Zeitgenössische Literatur aus Japan zeigt die Seelentiefe eines Volkes, das Katastrophen zu überstehen weiß: Wir empfehlen Bücher von Yoko Ogawa, Haruki Murakami, Banana Yoshimoto, Hiromi Kawakami und Kenzaburo Ôe.
An einem sonnigen Sonntag geht eine Frau in eine Bäckerei, um zwei Erdbeertörtchen zu kaufen; sie begegnet Luftballonverkäufern und Kindern, kurz: „Eine ganz und gar perfekte Szenerie, makellos und vollkommen, entfaltete sich im hellen Licht. Egal, wo man hinschaute, man hätte meinen können, es gäbe keinen Verlust auf dieser Welt.“
Wer sich von der japanischen Autorin Yoko Ogawa blenden lässt, dem wird sie im soeben erschienen Erzählband „Das Ende des Bengalischen Tigers“ (Liebeskind, 222 S., 18,90 €) einen Fall aus sehr großer Höhe bescheren. Drehen sich die elf kunstvoll miteinander verwobenen Geschichten doch um: zwei brutal ermordete Männer und einen an Altersschwäche gestorbenen; eine junge Mutter, die ihrer schweren Krankheit erliegt und eine andere, die ihr Kind verlor: „Mein Sohn starb vor zwölf Jahren im Innern eines Kühlschranks. Ein defektes Gerät auf einer Müllkippe, in dem er erstickt war.“ Damals ließ sie die Erdbeertörtchen, die für seinen Geburtstag gedacht waren, auf dem Küchentisch verschimmeln. Seither kauft sie an jedem Jahrestag neue.

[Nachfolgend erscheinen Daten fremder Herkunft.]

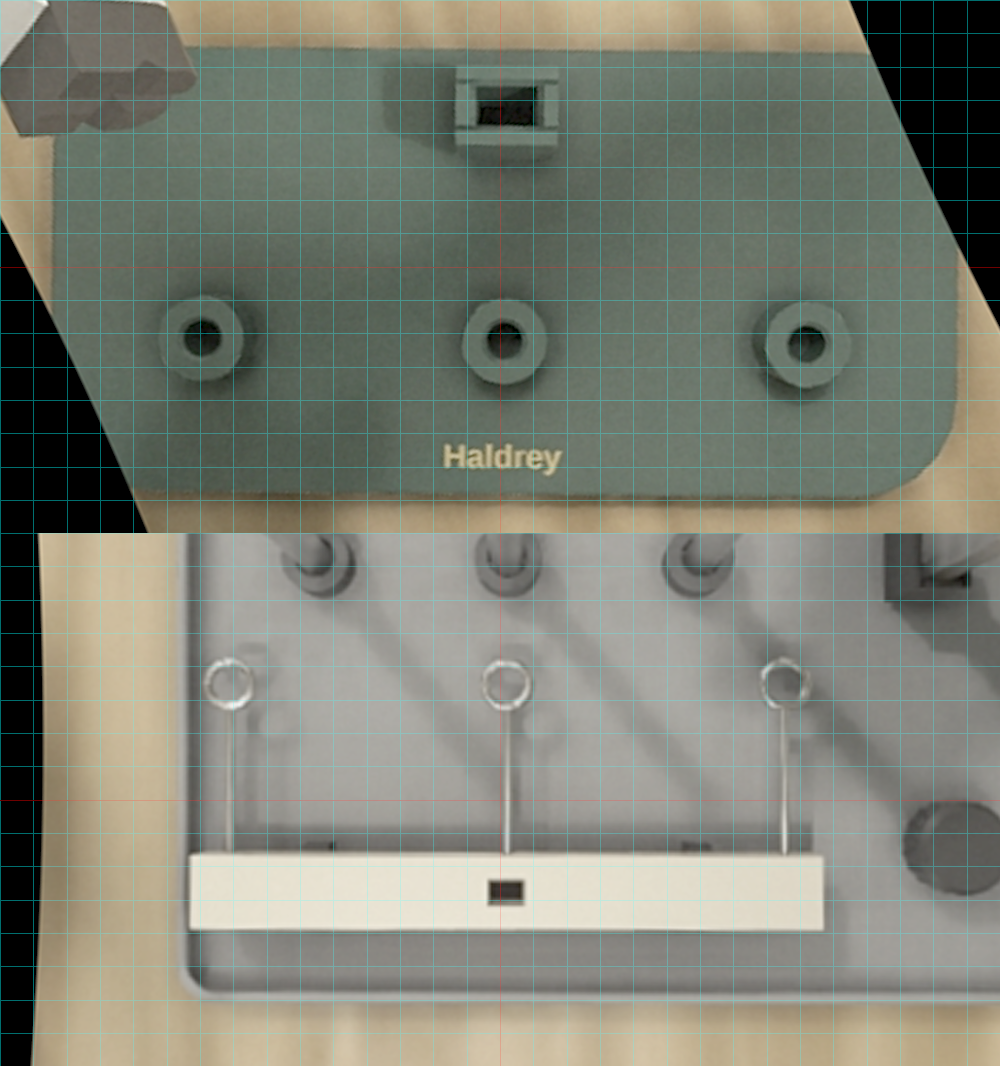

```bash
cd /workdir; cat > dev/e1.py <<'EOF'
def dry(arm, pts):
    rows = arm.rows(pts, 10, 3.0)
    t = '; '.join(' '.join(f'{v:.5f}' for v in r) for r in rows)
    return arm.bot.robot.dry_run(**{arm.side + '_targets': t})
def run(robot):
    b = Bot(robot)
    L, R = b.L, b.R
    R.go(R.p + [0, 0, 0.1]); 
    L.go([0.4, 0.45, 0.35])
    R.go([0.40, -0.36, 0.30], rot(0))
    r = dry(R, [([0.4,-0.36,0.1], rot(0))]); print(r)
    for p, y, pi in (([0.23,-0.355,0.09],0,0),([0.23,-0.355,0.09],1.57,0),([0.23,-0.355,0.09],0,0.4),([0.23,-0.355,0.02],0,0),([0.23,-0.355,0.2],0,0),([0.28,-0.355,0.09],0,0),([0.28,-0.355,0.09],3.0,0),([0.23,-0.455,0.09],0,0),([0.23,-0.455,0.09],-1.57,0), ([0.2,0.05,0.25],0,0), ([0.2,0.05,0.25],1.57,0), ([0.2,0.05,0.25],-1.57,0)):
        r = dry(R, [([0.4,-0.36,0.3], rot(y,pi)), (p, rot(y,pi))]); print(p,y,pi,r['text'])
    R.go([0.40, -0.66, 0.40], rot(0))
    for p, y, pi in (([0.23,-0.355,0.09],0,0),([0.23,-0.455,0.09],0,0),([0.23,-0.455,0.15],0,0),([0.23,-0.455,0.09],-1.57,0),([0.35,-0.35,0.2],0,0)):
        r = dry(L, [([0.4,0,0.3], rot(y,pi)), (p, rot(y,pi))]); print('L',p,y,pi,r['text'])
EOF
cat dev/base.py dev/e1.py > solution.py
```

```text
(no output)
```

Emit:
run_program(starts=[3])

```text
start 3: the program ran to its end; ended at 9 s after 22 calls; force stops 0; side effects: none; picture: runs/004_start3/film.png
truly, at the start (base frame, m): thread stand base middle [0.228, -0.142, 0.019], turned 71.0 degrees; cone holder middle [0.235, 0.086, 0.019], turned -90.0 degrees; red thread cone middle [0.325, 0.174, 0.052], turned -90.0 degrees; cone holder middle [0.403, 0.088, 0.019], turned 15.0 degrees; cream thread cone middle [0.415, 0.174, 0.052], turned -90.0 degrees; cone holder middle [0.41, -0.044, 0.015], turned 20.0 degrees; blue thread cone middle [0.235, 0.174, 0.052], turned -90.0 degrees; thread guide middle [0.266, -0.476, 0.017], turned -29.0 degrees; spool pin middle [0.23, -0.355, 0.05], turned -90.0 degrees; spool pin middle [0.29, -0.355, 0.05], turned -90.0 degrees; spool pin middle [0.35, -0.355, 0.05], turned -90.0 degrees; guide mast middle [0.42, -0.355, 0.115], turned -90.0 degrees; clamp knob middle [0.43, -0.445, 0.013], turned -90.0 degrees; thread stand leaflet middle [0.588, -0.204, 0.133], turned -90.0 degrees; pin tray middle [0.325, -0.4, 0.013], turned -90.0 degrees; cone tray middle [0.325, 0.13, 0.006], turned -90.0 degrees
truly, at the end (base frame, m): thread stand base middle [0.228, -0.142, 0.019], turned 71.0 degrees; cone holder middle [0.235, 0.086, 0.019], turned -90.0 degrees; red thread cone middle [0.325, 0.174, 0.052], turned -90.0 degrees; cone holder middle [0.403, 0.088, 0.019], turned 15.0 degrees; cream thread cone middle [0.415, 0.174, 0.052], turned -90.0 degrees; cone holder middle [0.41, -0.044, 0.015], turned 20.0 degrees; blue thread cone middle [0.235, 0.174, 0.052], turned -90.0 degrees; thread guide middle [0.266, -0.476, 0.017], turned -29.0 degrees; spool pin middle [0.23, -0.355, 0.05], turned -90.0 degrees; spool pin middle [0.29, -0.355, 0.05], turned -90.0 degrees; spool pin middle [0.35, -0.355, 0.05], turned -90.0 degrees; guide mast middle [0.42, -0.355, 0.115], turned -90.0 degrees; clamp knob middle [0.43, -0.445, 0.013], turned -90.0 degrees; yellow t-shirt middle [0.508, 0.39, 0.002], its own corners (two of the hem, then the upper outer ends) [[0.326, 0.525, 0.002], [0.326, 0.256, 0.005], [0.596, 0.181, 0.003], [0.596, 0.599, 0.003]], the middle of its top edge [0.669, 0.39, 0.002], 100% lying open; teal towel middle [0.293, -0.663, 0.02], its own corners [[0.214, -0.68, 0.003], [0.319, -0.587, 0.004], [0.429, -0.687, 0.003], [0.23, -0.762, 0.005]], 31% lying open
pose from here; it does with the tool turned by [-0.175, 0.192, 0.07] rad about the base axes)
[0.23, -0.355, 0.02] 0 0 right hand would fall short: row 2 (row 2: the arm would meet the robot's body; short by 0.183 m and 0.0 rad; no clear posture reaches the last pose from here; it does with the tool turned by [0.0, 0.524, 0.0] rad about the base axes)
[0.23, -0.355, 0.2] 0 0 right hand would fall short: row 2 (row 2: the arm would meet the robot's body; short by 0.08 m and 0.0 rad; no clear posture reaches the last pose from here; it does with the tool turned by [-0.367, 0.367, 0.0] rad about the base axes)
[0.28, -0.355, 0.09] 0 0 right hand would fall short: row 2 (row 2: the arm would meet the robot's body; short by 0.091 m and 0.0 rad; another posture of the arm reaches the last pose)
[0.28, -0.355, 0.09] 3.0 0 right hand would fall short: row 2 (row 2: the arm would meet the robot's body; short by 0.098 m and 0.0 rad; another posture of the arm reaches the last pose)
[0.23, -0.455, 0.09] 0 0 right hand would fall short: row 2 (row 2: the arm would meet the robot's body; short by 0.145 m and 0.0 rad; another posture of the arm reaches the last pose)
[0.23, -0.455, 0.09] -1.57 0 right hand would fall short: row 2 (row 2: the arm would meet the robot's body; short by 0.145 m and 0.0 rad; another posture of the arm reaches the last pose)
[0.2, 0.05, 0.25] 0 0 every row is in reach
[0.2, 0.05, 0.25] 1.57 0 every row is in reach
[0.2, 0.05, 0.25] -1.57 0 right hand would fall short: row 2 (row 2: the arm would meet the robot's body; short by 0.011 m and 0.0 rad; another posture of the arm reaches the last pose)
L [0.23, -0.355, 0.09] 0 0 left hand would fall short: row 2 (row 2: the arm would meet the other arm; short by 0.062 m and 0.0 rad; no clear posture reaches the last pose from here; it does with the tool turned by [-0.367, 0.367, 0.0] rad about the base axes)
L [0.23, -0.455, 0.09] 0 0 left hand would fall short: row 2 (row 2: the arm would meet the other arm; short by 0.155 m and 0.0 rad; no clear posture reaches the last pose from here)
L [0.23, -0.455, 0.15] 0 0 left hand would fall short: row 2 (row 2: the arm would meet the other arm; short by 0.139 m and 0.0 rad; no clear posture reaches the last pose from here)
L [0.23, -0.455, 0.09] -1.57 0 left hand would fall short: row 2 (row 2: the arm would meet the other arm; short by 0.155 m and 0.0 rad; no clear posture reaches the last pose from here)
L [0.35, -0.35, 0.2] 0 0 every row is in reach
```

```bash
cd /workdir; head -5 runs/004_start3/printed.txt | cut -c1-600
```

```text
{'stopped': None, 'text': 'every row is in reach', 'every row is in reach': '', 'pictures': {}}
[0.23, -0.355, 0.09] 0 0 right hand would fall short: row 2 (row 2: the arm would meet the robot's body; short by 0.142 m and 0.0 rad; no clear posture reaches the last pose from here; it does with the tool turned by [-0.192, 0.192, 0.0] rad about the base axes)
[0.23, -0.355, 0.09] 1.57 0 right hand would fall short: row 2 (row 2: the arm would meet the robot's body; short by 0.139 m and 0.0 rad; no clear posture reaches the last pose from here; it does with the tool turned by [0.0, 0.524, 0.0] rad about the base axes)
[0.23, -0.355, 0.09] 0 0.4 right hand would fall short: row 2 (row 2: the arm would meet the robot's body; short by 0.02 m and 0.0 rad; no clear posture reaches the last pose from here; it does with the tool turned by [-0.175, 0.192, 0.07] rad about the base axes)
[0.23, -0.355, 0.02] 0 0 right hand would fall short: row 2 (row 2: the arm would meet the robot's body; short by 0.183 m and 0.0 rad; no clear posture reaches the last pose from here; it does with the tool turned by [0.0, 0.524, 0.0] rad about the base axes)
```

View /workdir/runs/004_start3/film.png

Yoko Ogawa zeigt uns die tiefe Seele Japans: Ihre Protagonisten sind tatsächlich nicht überrascht von dem Bedrohlichen, das in ihr Leben dringt – weil sie wissen, auf welch dünnem Eis ihr Dasein baut. Sie lassen sich ein auf irrationale, märchenhafte Ereignisse. Und sie leben ihre Gefühle in Gedanken aus: So wie die frisch verlassene Friseurin, die im „Museum für Folterinstrumente“ davon träumt, ihrem Ex-Geliebten alle Haare auszureißen. Einzeln.
Ogawa ist ein Meisterwerk gelungen: kraftvoll und sinnlich, verstörend und betörend. Sie erzählt von Menschen, die Katastrophen überleben können. Und auch diese Romane helfen, Japan zu verstehen:
Globales Liebesunglück
Haruki Murakami ist Experte für ein Liebesunglück von globaler, verbindender Gültigkeit. Nichtkennern sei besonders sein Roman „Naokos Lächeln“ empfohlen – selten ist das Gefühl der Vereinzelung in der Gemeinschaft so treffend beschrieben worden. Vom Ton her poetischer legt Banana Yoshimoto den Seelenschmerz der jüngeren Generation bloß, zum Beispiel im Pop-Roman „Kitchen“.
Geister am Meer
Das Meer, das die Menschen verschluckt: Davon erzählt Hiromi Kawakami im Roman „Am Meer ist es wärmer“. Keis Ehemann kam vermutlich bei einem Fährunglück ums Leben. Im Fischerdorf Manazuru begegnet sie Geistern, die sie führen. Ein tröstliches Buch über einen tragischen Verlust – der soeben tausendfach erlitten wurde.
Die Atomkatastrophe
Auf entsetzliche Weise prophetisch ist der schon 1990 erschienene Roman „Therapiestation“ des Literaturnobelpreisträgers Kenzaburo Ôe: Atomkatastrophen haben die Erde verwüstet, die Gesellschaft spaltet sich in Gesunde und Verseuchte. Dies wäre ein düsterer Science Fiction, gäbe es nicht diesen humanistischen Grundton und eine Liebesgeschichte, der ein Kind entspringt – ein Retter der Welt? Ach, wäre es doch wahr.